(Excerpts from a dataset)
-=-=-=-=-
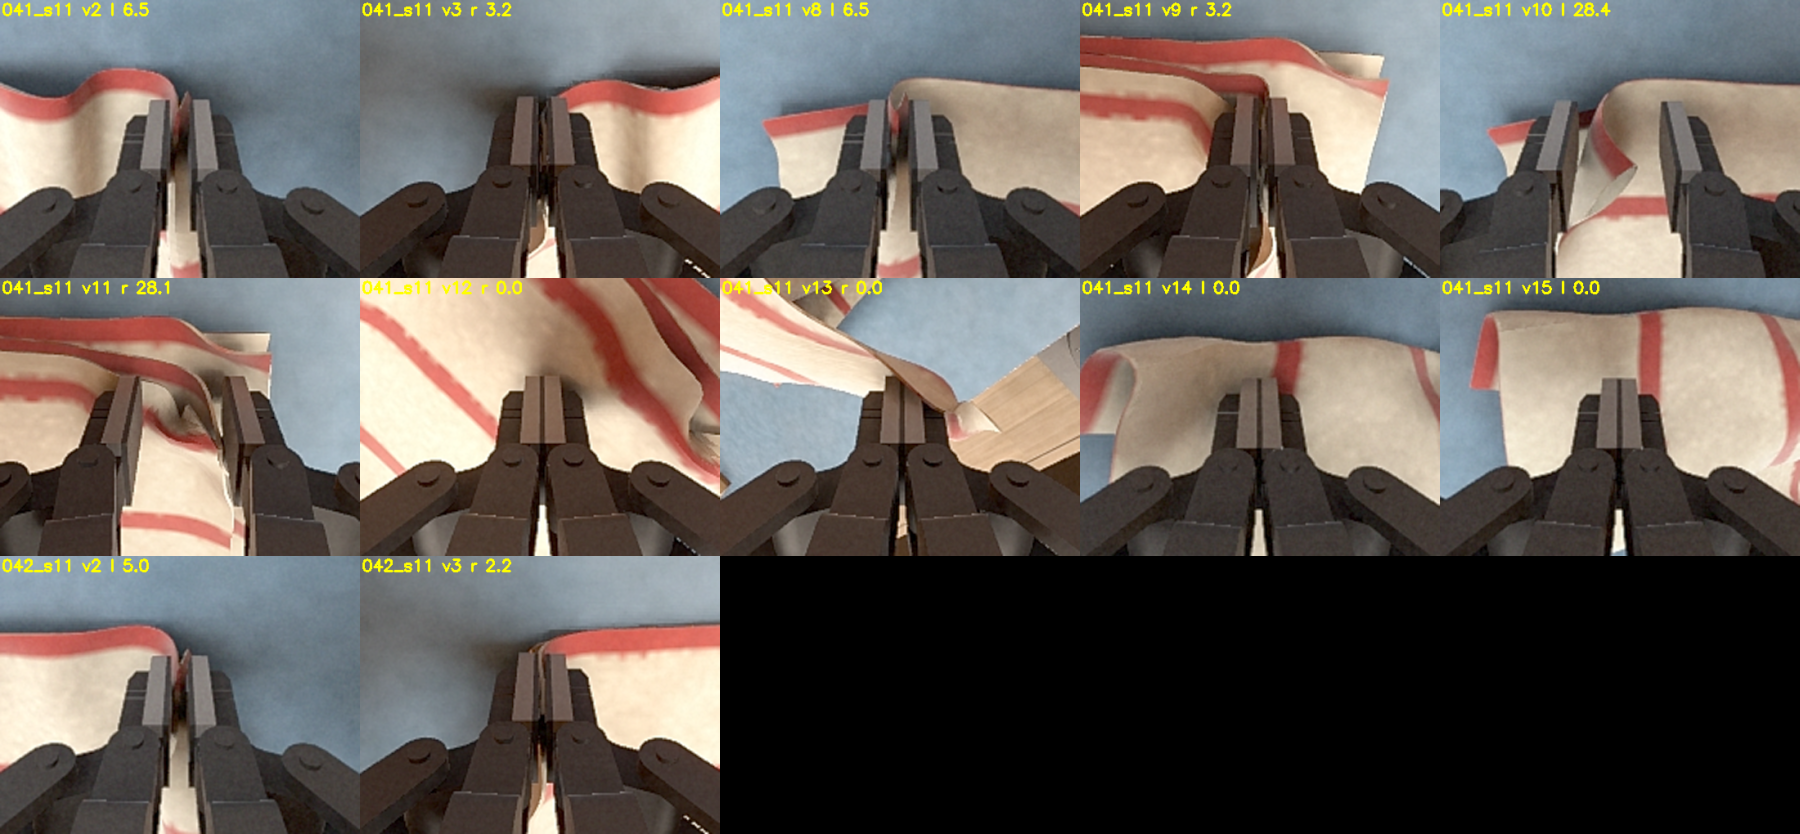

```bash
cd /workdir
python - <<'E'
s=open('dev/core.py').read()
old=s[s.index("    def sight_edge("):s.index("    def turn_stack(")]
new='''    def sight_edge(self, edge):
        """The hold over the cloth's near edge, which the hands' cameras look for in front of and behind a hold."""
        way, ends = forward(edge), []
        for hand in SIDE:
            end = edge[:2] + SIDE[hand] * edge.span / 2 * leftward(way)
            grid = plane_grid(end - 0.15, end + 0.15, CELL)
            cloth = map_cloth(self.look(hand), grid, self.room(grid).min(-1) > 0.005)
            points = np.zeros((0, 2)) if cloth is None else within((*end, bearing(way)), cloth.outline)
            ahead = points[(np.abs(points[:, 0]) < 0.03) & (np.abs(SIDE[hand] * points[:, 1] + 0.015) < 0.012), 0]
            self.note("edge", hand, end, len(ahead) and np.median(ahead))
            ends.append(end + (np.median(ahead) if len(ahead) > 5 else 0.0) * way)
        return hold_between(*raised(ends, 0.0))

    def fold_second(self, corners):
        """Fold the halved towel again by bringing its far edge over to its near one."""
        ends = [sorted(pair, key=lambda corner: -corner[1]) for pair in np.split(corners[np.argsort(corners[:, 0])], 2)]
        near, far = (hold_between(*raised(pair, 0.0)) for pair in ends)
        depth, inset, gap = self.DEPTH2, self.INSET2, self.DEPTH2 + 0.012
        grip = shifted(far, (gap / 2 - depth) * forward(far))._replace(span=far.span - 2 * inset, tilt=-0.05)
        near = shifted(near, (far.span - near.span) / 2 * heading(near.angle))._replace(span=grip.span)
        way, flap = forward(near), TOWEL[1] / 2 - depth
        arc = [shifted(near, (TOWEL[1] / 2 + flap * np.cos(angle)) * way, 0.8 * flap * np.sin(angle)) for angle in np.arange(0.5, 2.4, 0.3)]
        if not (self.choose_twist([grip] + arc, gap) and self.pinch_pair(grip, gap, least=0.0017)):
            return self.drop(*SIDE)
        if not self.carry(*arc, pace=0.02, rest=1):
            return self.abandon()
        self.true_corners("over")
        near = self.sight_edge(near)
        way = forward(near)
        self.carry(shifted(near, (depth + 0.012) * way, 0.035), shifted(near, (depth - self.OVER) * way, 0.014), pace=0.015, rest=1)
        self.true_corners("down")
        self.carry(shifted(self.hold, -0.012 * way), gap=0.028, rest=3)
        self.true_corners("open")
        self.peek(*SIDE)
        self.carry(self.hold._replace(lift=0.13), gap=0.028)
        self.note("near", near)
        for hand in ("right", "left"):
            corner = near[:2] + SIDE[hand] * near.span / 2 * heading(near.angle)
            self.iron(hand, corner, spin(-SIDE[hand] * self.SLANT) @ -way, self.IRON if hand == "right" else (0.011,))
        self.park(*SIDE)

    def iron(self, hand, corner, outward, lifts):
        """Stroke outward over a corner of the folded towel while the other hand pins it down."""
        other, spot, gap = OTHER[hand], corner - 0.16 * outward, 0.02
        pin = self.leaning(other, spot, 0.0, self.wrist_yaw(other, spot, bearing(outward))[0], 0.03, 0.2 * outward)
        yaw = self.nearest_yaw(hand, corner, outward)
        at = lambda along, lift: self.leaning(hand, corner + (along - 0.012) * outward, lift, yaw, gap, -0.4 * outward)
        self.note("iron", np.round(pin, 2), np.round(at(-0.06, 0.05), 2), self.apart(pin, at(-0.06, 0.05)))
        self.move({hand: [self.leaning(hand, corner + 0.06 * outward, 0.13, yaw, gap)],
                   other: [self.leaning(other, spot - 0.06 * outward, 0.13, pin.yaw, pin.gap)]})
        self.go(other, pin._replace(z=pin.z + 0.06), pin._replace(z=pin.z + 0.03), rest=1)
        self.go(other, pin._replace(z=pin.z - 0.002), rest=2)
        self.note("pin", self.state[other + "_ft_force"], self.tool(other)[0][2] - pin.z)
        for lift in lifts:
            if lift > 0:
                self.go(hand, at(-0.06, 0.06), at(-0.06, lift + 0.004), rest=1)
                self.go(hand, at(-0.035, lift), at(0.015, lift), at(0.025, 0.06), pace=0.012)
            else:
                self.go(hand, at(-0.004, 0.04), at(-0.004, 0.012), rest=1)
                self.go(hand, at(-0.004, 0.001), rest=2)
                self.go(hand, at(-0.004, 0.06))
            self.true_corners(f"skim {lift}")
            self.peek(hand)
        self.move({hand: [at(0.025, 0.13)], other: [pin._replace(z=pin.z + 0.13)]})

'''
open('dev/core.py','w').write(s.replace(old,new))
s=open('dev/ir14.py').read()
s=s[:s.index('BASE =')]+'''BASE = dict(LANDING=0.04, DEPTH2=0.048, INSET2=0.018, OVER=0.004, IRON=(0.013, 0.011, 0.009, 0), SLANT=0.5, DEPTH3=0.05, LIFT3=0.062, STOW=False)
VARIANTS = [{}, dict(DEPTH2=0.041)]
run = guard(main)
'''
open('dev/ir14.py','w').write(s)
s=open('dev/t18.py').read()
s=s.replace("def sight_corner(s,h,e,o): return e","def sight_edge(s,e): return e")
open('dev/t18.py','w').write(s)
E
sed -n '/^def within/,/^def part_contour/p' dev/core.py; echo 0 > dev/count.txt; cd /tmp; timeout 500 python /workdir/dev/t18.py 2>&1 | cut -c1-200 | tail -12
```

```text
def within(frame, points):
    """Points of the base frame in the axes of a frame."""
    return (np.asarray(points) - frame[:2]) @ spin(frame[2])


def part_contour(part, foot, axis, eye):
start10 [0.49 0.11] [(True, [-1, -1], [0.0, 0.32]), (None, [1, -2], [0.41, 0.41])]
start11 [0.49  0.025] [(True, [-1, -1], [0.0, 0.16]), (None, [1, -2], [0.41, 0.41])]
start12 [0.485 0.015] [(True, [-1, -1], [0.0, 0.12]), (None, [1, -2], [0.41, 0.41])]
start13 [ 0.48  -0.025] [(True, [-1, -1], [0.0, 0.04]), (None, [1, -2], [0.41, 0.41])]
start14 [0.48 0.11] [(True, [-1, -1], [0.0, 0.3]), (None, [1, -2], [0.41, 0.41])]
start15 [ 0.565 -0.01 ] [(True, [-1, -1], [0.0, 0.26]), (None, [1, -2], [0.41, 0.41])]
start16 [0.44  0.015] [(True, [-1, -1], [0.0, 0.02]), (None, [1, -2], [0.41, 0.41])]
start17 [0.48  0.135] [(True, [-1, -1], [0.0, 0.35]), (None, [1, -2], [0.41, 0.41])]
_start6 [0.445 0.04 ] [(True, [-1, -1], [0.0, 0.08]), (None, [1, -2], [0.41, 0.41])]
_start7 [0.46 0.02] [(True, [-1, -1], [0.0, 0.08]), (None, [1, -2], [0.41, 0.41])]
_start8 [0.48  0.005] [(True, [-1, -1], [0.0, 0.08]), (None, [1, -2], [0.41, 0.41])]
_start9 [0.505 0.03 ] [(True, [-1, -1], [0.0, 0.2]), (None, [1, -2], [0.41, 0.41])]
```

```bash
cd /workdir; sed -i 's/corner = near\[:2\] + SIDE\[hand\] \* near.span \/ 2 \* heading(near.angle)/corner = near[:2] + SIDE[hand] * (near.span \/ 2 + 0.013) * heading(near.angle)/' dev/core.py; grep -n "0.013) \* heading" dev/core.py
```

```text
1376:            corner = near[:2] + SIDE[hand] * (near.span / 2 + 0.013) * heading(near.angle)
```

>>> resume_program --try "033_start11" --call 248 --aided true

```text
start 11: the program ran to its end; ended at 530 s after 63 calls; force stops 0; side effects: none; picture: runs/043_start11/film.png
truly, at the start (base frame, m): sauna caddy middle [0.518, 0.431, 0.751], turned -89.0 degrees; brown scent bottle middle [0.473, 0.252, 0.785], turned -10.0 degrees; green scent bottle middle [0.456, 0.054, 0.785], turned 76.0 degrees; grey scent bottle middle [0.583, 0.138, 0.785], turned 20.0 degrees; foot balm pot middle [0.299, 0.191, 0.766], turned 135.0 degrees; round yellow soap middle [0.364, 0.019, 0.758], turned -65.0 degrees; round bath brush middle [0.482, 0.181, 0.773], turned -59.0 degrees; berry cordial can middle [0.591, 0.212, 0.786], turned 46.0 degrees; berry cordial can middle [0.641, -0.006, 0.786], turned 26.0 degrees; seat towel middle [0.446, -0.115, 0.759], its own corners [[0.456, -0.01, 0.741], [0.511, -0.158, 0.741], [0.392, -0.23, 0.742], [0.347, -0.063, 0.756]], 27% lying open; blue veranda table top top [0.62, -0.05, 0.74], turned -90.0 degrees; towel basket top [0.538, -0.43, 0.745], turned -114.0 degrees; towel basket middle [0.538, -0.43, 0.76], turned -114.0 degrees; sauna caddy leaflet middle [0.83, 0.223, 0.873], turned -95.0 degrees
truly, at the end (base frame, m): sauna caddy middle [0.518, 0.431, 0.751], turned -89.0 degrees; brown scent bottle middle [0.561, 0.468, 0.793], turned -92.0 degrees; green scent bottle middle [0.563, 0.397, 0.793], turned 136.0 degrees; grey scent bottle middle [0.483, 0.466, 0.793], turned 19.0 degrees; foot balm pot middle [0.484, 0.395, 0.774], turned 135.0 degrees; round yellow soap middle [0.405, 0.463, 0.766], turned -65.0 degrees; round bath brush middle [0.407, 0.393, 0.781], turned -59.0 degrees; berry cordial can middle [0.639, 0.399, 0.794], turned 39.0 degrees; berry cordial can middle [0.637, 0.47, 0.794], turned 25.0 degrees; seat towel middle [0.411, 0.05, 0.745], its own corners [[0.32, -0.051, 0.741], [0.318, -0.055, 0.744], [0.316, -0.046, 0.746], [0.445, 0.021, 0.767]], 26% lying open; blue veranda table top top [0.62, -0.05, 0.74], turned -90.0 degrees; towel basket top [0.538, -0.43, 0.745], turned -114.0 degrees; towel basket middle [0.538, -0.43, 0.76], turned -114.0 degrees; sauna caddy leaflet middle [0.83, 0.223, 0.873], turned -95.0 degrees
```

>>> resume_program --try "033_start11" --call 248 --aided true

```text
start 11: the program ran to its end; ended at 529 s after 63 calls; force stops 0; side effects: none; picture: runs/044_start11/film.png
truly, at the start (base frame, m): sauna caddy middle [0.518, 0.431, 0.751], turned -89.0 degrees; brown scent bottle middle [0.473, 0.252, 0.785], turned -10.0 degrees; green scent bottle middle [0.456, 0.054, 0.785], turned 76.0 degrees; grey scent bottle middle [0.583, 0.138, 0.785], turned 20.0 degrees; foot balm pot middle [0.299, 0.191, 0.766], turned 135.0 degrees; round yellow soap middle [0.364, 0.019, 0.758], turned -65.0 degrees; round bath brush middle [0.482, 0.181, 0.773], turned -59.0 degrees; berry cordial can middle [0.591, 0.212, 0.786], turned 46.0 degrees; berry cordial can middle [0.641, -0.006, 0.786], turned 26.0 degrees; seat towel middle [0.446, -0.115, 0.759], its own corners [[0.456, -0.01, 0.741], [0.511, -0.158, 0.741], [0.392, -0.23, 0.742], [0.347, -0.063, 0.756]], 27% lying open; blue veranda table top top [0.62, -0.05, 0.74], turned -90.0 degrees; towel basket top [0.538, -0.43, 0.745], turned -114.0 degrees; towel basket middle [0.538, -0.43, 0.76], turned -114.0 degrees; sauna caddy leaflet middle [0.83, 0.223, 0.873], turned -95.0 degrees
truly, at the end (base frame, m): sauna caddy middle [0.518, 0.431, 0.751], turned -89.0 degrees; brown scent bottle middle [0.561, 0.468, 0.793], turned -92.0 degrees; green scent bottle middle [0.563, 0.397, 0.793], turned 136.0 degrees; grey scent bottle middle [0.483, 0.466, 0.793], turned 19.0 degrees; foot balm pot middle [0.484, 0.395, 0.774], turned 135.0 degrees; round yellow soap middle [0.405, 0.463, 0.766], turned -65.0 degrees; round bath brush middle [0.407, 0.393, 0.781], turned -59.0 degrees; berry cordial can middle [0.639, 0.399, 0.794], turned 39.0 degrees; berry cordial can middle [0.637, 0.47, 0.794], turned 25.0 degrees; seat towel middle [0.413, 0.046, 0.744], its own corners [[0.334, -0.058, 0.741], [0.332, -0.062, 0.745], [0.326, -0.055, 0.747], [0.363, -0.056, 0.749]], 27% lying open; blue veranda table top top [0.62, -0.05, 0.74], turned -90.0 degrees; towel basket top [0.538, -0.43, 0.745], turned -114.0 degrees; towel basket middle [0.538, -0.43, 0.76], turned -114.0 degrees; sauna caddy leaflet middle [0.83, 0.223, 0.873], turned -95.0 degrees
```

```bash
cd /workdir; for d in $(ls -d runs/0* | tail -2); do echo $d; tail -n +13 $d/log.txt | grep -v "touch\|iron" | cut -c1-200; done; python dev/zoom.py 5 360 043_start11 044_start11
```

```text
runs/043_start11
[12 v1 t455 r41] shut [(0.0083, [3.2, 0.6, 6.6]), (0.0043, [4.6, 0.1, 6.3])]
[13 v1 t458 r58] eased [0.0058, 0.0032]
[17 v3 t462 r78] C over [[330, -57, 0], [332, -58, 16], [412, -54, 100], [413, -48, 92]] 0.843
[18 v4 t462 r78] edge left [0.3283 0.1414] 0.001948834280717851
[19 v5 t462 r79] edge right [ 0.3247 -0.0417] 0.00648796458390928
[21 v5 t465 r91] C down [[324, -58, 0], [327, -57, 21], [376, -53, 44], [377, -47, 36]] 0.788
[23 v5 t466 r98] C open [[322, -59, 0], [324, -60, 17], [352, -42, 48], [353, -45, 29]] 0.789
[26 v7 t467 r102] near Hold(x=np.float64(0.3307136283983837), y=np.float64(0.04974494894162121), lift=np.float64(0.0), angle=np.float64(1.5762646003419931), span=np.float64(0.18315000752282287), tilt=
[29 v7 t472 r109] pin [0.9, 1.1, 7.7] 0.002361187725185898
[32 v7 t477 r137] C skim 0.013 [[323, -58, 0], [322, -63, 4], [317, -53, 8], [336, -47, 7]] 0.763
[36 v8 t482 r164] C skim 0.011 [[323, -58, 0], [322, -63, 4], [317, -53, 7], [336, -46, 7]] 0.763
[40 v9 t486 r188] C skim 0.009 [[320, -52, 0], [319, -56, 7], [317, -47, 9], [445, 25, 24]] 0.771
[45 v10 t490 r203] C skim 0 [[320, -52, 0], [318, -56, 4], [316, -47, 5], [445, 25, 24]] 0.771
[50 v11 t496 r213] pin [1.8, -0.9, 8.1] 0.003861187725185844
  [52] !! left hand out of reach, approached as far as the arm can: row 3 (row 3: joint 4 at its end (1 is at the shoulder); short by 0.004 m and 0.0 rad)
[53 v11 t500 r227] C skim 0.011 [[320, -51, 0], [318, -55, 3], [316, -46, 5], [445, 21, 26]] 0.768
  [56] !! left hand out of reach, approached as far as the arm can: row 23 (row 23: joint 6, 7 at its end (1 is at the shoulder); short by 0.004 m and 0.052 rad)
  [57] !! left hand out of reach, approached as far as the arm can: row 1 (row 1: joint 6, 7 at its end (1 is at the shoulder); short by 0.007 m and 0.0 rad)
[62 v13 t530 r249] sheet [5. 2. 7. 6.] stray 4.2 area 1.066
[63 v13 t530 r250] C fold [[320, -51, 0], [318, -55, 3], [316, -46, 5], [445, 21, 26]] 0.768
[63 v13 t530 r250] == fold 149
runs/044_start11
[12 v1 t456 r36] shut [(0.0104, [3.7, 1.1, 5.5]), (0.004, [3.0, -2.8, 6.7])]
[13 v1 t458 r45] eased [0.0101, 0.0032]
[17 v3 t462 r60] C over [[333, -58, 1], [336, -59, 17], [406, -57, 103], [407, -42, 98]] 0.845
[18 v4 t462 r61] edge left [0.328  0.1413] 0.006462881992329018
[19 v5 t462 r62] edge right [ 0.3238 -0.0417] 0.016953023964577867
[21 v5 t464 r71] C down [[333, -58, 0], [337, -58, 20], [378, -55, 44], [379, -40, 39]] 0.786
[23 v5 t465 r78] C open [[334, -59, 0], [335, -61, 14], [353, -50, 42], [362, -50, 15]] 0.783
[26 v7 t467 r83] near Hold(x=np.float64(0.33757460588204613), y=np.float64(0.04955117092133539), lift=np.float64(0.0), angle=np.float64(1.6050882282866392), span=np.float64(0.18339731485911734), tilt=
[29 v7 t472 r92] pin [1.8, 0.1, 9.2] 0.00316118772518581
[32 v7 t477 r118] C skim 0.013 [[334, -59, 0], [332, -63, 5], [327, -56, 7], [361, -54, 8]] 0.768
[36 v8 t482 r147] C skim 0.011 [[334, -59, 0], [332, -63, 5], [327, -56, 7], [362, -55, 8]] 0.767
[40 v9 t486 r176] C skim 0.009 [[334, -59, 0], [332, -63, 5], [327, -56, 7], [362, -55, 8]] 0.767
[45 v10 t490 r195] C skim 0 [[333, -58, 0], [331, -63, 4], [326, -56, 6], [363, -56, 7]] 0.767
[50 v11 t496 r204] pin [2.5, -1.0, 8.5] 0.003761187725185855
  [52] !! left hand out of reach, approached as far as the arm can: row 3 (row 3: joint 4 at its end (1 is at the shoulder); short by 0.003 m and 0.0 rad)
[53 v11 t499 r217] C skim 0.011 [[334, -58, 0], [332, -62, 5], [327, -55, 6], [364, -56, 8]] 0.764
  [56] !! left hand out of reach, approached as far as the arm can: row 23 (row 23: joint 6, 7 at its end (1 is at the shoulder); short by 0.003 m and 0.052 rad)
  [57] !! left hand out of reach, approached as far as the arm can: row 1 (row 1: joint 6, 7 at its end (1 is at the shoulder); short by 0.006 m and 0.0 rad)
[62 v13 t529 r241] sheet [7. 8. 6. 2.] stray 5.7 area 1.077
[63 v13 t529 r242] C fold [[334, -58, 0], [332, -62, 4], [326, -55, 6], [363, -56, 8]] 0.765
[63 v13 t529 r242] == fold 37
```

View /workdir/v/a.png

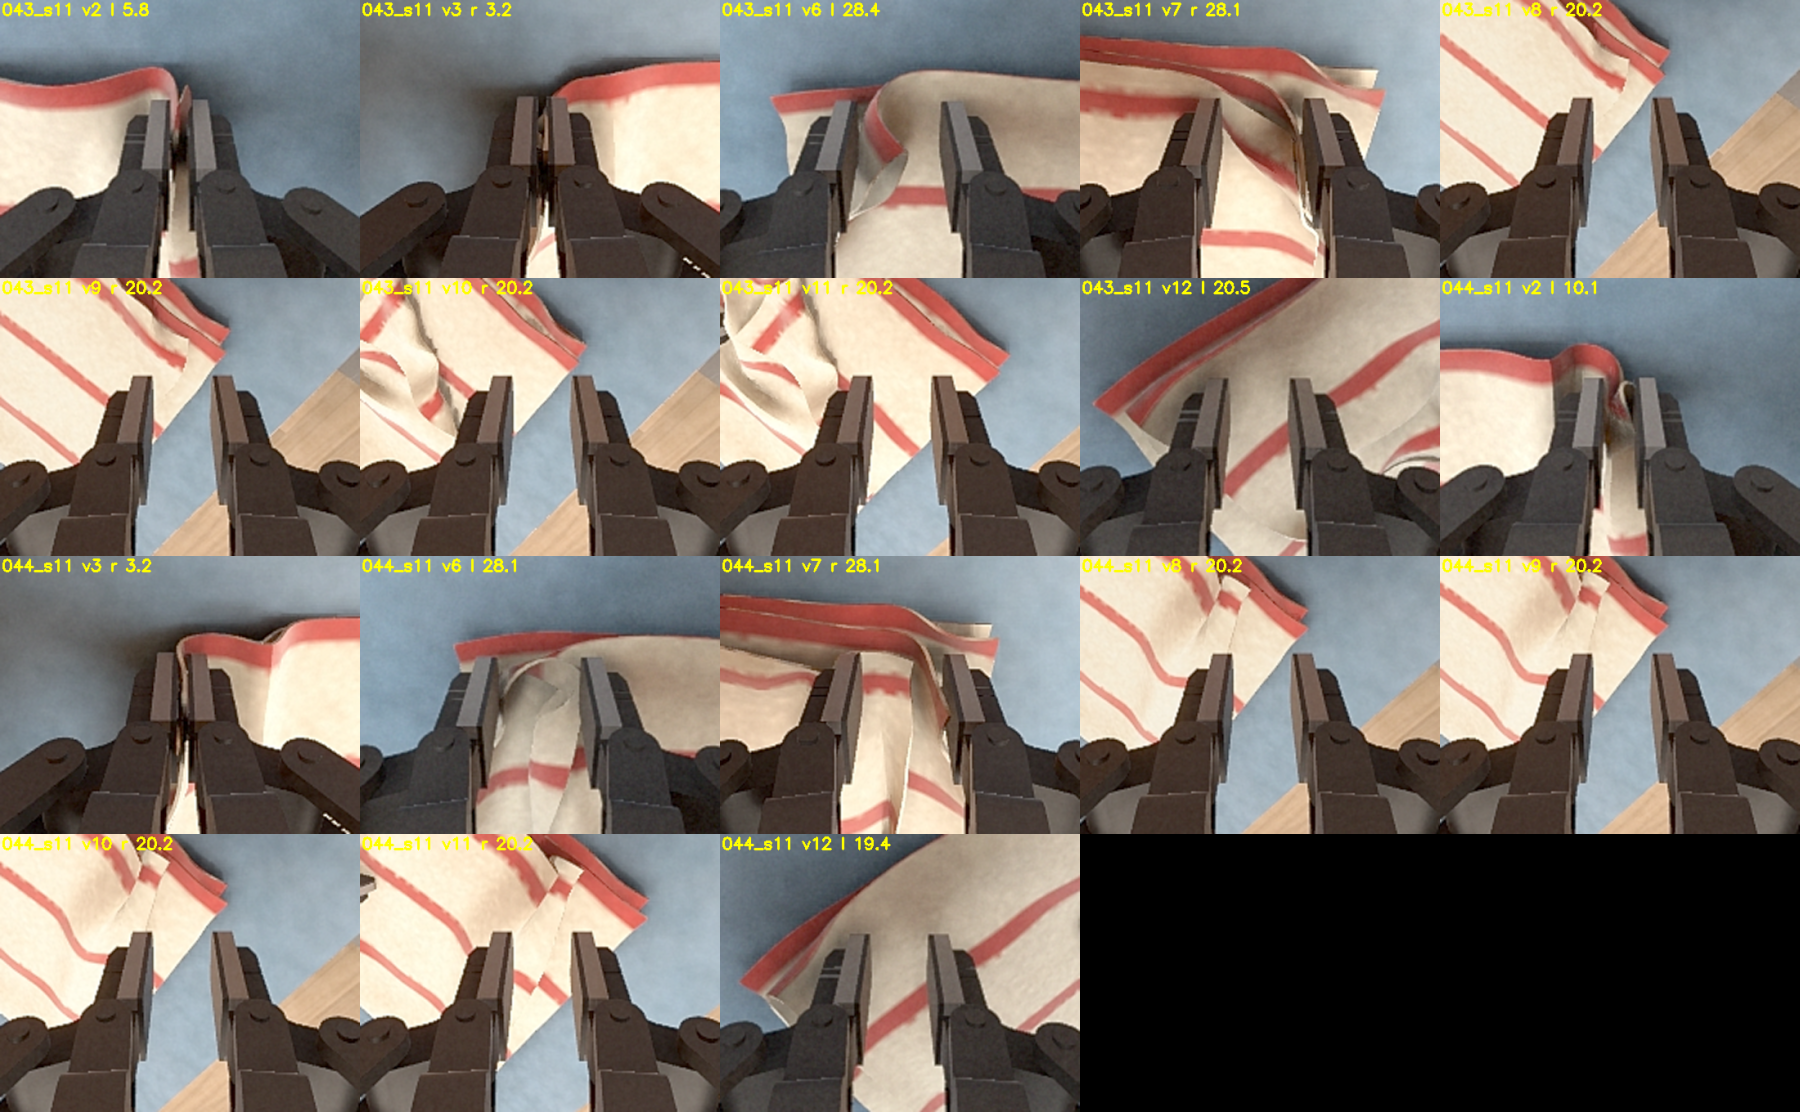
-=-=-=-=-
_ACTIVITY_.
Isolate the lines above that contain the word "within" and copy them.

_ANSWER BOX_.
            points = np.zeros((0, 2)) if cloth is None else within((*end, bearing(way)), cloth.outline)
sed -n '/^def within/,/^def part_contour/p' dev/core.py; echo 0 > dev/count.txt; cd /tmp; timeout 500 python /workdir/dev/t18.py 2>&1 | cut -c1-200 | tail -12
def within(frame, points):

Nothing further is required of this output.